Usually politicians don’t slam the door shut on Latino voters so abruptly[.]

And a confirming clue:

Background below. The party platform opposes laws that make immigrants ineligible for assistance. https://t.co/kysMhSRxNi— Justin Wingerter (@JustinWingerter) February 8, 2021

Illegal aliens are immigrants—and these same illegal aliens are voters.

Be very heads up.

Indictments

North Carolina Lt Governor Mark Robinson opposed a set of social studies standards proposed to be used in the State’s K-12 schools because he considered them to be fundamentally un-American. As an aside, Robinson is a citizen of the United States and of North Carolina who happens to be black.

In response to Robinson’s opposition, WRAL published the following cartoon:

Wholly independently of the rightness or wrongness Robinson’s argument, North Carolina’s Progressive-Democrats indict themselves in two ways with this political cartoon. One way is their dishonesty in attributing the KKK to the Republican Party. As any graduate of grade school American history and social studies lessons knows, the KKK was created by the post-Civil War Democratic Party (you know that party—the same gang that forced that civil war on us at the cost of hundreds of thousands of American lives just so Democrats could try to keep their slaves) explicitly to terrorize newly freed blacks and all those who supported them.

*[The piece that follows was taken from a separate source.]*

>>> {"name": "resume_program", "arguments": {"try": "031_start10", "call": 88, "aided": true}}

The second way those Progressive-Democrats indict themselves is with their…dismay…over a Republican daring to oppose social studies “standards” Progressive-Democrats pretend are in some way inclusive, when those standards are explicitly designed to be divisive and to denigrate all the good things about America—like winning that Civil War and ending slavery, and putting the KKK into the garbage sack, until, that is, Progressive-Democrats dragged the thuggery back out to use as a shibboleth against anyone farther right than their Leftism.